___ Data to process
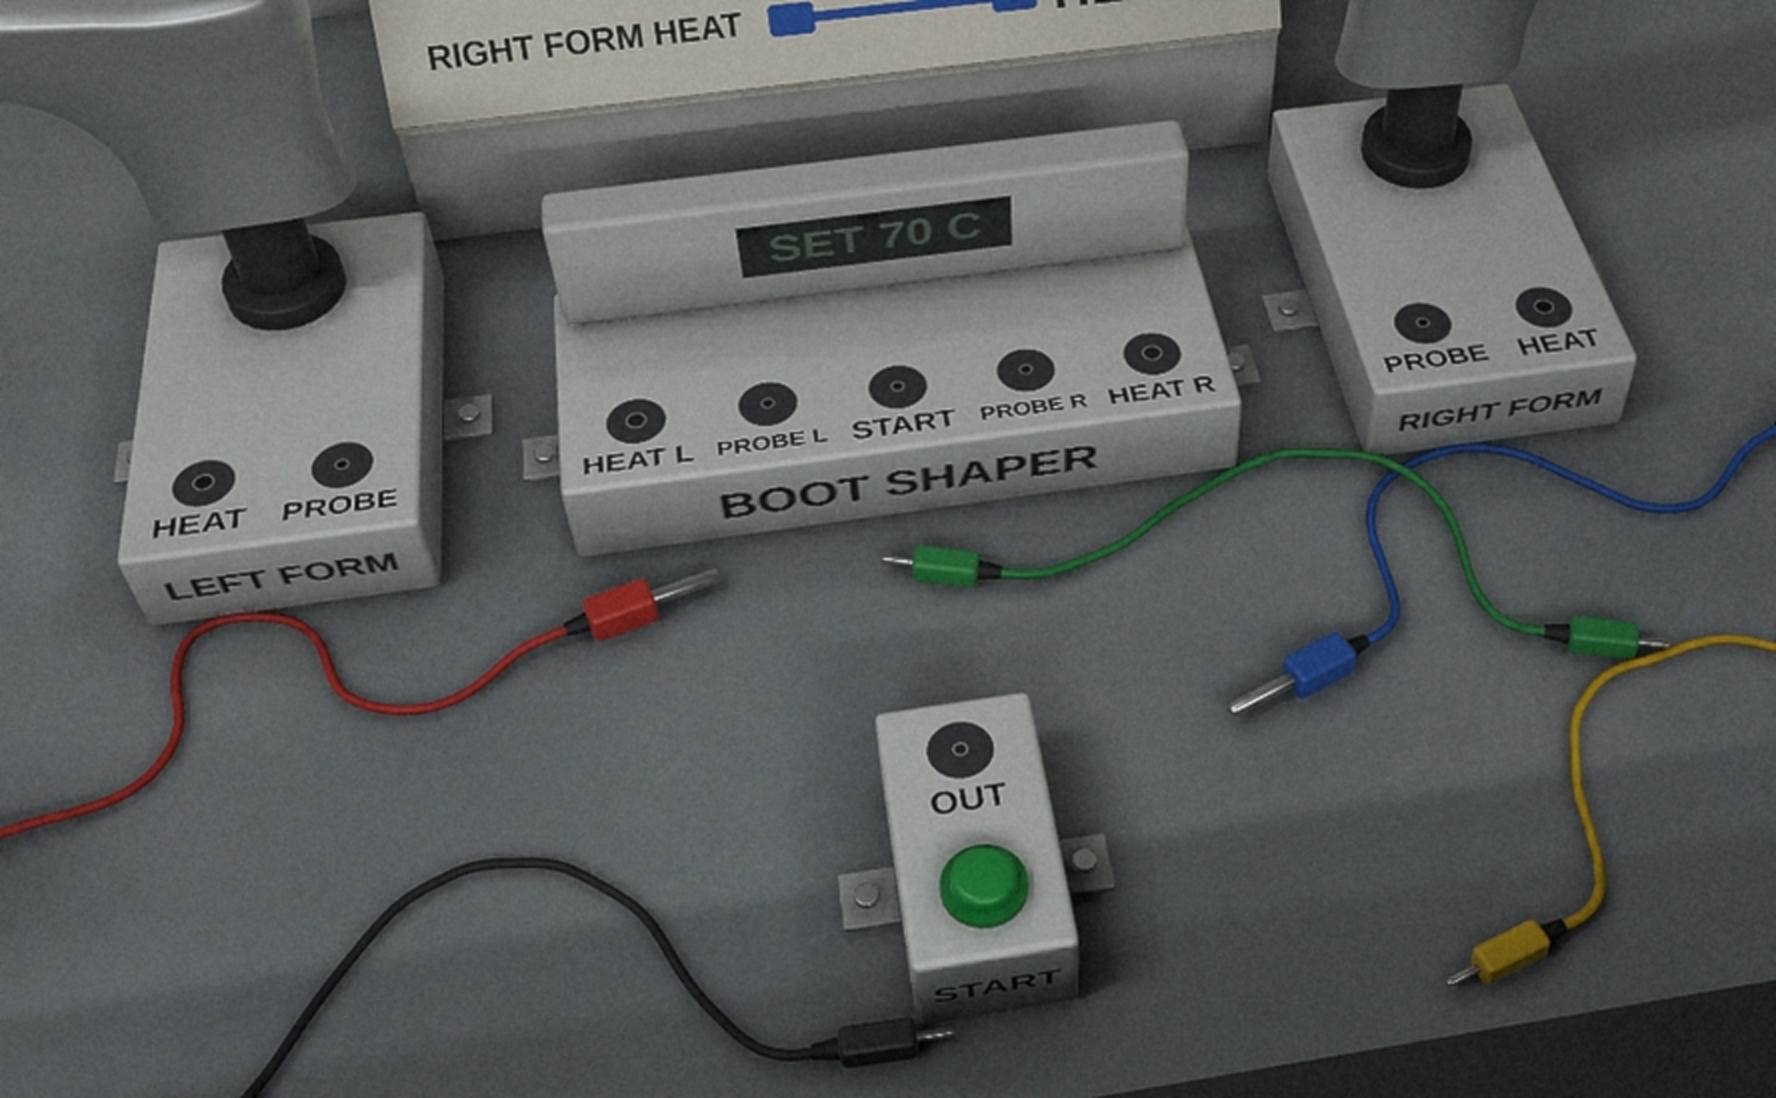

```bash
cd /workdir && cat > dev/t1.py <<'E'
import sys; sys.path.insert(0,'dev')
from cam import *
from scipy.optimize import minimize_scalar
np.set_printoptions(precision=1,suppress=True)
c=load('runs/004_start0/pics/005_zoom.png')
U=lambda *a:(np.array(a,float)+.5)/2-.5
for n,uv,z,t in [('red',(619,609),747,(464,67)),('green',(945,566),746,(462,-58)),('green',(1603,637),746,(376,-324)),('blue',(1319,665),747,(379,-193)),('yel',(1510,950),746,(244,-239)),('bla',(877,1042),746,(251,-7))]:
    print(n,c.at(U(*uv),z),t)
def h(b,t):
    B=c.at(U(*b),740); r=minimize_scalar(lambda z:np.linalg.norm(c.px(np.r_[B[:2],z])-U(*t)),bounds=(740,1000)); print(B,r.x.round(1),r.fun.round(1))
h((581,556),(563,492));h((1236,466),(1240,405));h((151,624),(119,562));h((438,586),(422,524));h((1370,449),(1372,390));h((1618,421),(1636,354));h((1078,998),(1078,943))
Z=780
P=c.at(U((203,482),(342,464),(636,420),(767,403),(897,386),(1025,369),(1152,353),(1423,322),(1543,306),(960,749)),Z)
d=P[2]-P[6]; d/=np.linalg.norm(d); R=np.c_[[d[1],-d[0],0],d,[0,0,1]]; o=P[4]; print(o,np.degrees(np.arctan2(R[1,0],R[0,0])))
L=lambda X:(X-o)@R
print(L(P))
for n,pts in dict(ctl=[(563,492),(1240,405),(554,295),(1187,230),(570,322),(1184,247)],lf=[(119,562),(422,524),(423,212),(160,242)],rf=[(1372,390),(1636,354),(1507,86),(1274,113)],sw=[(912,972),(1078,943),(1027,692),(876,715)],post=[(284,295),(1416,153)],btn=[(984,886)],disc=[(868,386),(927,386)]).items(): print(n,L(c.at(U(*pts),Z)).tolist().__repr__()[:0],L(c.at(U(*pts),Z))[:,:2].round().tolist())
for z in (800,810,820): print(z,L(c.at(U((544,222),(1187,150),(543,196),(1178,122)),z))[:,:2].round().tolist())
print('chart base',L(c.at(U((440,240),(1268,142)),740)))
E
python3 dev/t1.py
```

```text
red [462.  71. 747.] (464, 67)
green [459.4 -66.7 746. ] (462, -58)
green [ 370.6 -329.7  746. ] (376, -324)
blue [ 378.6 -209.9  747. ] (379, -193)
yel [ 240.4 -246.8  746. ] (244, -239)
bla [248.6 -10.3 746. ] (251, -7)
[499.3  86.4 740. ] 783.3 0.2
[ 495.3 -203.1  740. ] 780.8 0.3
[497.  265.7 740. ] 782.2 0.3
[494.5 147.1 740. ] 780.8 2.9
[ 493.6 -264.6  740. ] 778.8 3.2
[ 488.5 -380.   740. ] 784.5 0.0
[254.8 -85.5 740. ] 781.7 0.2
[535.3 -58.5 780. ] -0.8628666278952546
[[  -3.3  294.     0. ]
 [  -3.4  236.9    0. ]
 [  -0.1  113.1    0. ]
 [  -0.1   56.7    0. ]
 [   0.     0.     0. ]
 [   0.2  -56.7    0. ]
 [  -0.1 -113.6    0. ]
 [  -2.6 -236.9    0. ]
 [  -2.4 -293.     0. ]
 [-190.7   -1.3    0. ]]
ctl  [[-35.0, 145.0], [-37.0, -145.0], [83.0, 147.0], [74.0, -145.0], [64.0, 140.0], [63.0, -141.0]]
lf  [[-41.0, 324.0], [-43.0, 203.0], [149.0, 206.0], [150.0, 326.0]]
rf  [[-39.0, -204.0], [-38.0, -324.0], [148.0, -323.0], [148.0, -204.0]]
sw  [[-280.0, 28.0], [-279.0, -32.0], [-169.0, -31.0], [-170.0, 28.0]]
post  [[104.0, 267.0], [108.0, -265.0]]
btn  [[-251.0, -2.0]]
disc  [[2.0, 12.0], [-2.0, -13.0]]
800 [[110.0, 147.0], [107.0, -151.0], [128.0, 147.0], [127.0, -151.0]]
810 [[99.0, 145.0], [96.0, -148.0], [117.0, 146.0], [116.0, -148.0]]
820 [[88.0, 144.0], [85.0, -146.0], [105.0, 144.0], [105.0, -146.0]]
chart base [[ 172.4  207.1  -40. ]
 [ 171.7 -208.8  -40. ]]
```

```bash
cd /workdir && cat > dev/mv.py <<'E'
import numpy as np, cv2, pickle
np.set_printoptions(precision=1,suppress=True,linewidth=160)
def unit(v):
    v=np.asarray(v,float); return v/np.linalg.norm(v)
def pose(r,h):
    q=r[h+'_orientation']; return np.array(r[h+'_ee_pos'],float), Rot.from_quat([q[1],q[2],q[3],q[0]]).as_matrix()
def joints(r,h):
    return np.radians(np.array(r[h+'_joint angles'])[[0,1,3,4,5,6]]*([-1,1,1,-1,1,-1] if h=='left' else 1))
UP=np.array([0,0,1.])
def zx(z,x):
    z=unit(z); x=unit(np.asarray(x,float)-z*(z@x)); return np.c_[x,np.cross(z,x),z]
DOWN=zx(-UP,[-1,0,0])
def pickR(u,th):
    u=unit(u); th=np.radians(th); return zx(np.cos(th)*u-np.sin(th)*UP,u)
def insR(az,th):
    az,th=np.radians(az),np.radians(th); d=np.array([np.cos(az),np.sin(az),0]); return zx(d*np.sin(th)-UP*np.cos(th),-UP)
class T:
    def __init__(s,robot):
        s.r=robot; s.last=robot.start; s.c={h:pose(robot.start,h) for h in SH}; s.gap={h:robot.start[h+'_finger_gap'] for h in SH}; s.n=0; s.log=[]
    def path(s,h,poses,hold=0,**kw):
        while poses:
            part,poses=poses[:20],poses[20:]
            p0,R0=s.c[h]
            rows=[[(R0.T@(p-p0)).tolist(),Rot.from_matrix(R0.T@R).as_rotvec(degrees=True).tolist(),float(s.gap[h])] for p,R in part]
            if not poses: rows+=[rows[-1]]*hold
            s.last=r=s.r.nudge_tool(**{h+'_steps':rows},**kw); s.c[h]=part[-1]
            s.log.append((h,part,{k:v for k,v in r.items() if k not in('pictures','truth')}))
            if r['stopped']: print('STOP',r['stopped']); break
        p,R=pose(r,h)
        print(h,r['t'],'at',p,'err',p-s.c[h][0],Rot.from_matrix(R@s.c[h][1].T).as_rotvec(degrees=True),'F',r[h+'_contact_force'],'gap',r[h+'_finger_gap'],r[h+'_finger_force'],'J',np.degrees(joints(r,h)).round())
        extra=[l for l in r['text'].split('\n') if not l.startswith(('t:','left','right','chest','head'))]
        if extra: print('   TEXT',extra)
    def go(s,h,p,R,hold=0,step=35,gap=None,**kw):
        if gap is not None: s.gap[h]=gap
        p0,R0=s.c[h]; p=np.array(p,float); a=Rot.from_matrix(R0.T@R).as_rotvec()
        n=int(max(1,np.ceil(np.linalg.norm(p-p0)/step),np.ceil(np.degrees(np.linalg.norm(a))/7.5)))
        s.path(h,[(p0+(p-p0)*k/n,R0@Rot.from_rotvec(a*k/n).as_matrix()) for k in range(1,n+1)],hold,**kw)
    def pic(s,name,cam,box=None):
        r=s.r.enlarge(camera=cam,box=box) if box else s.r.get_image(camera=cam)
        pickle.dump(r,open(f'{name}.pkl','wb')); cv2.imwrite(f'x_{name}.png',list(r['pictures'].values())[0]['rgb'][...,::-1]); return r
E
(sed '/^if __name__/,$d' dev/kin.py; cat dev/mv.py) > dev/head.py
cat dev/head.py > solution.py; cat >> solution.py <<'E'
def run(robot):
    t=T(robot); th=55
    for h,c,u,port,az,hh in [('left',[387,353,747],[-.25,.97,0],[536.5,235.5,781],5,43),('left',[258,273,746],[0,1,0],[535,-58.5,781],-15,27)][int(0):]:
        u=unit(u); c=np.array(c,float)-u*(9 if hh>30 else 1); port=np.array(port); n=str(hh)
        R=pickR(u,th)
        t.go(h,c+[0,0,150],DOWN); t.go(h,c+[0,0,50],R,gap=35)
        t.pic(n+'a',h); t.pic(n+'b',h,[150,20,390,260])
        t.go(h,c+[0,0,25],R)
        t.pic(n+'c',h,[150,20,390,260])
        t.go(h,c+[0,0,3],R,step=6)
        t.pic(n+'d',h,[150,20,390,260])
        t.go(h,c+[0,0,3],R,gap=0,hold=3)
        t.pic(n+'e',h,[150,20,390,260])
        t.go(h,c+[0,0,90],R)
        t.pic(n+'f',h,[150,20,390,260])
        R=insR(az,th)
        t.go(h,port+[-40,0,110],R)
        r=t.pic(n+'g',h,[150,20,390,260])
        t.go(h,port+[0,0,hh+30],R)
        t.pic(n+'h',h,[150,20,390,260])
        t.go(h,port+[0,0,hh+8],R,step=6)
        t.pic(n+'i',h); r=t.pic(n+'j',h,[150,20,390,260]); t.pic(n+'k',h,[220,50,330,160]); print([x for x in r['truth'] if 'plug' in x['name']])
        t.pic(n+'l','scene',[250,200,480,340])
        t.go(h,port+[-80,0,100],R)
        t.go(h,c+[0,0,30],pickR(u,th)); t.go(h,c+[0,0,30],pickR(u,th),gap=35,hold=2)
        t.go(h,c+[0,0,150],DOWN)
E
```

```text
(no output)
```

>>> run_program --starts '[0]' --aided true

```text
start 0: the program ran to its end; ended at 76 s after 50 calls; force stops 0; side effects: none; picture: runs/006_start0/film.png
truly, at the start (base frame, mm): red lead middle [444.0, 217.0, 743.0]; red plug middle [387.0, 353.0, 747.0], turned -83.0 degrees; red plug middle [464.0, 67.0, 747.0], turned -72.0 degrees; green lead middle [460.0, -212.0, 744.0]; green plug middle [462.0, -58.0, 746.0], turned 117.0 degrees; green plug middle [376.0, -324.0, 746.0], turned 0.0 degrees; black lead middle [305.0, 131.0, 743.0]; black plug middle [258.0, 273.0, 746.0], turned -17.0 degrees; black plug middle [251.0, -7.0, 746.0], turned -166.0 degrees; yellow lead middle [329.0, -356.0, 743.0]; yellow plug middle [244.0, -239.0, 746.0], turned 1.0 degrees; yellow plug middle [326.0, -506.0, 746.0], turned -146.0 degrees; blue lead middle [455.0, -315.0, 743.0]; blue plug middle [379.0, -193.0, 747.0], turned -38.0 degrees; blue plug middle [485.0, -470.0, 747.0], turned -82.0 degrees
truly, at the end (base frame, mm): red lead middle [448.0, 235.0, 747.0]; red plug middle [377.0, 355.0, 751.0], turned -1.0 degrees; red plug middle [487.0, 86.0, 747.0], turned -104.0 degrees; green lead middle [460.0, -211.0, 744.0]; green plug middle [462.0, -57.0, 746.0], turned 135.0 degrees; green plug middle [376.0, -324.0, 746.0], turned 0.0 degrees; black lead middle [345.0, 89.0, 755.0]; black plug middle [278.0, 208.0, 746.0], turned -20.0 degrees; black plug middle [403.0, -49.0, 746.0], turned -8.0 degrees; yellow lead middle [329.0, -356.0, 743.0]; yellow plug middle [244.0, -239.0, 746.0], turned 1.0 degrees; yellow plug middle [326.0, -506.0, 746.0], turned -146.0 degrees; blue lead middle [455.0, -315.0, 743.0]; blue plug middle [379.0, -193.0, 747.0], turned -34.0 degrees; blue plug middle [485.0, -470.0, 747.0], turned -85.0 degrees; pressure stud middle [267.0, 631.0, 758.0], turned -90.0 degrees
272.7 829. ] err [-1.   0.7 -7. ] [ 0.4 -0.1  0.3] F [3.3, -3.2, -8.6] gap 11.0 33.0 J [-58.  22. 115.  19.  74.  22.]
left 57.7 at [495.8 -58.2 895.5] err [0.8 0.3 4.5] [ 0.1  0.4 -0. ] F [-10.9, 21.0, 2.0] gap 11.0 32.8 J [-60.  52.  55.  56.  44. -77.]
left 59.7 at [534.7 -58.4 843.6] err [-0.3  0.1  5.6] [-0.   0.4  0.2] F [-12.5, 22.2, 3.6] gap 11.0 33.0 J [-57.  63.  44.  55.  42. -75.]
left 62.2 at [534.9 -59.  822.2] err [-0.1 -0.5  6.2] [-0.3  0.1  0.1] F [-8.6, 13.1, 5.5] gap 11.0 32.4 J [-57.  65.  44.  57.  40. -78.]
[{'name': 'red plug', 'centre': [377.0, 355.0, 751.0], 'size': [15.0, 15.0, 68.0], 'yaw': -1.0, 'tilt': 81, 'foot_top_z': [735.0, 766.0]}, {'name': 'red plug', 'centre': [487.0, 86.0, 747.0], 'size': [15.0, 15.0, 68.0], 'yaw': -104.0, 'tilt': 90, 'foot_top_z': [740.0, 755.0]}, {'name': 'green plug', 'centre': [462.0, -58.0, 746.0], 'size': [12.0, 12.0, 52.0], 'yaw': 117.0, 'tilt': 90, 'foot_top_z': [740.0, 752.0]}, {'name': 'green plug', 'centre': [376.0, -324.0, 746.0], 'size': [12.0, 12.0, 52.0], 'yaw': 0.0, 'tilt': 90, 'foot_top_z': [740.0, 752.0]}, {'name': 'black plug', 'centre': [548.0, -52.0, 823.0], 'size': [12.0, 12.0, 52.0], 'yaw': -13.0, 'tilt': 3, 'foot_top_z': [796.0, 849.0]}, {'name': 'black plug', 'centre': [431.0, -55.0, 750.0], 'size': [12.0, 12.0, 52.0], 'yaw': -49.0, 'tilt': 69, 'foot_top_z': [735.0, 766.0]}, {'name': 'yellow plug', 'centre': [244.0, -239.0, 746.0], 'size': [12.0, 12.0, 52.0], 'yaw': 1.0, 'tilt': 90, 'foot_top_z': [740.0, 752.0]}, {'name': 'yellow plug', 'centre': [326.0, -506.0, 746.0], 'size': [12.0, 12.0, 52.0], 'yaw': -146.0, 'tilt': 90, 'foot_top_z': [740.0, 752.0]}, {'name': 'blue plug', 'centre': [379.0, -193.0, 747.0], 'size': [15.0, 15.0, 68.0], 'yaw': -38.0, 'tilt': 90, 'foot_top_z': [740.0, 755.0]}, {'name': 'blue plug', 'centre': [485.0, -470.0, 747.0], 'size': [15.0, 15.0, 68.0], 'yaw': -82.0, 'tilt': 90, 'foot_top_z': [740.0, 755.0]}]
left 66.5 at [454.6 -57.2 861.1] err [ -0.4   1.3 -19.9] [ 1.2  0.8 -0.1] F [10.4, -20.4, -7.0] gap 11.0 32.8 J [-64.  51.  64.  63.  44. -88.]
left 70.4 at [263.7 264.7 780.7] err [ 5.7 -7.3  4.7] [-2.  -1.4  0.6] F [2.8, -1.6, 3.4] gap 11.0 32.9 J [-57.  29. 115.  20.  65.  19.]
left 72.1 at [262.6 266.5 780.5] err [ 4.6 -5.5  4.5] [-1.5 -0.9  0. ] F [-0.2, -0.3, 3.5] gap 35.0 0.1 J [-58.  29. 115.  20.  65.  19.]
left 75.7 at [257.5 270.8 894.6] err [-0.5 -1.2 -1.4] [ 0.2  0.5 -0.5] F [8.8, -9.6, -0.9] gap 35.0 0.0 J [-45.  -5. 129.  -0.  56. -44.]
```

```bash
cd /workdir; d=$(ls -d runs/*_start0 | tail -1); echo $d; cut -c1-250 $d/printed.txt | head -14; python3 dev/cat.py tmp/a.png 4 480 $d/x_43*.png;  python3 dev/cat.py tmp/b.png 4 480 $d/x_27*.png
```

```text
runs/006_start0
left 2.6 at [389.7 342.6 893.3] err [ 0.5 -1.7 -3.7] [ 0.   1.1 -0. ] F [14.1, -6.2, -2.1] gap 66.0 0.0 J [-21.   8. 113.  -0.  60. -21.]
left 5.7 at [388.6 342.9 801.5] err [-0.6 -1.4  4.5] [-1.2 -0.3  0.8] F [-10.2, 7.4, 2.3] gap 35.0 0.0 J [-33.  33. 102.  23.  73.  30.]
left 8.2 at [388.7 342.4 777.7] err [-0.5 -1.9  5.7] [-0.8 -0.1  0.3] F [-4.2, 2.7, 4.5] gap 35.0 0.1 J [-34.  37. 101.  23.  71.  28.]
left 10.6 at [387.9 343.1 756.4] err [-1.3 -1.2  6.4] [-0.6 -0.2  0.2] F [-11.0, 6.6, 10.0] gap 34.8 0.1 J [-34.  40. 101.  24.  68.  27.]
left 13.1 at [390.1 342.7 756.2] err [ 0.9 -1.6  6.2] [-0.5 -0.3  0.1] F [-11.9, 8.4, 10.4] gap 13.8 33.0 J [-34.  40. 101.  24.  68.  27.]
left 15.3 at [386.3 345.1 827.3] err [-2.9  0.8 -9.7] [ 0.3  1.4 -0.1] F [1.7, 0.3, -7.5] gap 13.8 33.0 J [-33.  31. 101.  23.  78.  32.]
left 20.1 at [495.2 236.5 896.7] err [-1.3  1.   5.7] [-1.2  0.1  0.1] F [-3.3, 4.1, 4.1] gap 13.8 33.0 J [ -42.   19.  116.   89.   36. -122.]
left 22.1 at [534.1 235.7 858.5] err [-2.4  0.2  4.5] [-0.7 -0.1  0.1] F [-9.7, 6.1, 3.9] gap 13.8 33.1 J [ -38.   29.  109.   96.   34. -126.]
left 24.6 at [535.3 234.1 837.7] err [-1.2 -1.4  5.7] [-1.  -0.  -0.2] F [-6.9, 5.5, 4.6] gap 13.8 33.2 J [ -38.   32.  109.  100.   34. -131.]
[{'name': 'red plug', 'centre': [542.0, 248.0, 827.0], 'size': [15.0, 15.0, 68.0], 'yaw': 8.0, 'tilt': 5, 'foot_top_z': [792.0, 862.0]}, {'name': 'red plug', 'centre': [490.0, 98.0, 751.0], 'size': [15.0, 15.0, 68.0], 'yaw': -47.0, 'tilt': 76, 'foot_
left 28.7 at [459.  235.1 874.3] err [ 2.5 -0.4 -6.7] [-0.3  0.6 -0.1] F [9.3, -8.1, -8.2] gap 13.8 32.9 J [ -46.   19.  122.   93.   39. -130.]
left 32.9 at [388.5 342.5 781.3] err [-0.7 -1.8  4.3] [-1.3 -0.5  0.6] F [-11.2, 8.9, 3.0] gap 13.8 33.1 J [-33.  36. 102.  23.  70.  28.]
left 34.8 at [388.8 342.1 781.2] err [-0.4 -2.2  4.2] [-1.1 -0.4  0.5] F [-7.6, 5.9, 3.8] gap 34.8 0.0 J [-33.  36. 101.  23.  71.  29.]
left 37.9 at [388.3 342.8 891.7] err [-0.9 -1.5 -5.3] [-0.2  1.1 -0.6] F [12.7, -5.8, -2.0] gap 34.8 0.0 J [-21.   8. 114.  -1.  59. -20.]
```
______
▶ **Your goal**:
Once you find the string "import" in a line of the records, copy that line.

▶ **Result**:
import sys; sys.path.insert(0,'dev')
from cam import *
from scipy.optimize import minimize_scalar
import numpy as np, cv2, pickle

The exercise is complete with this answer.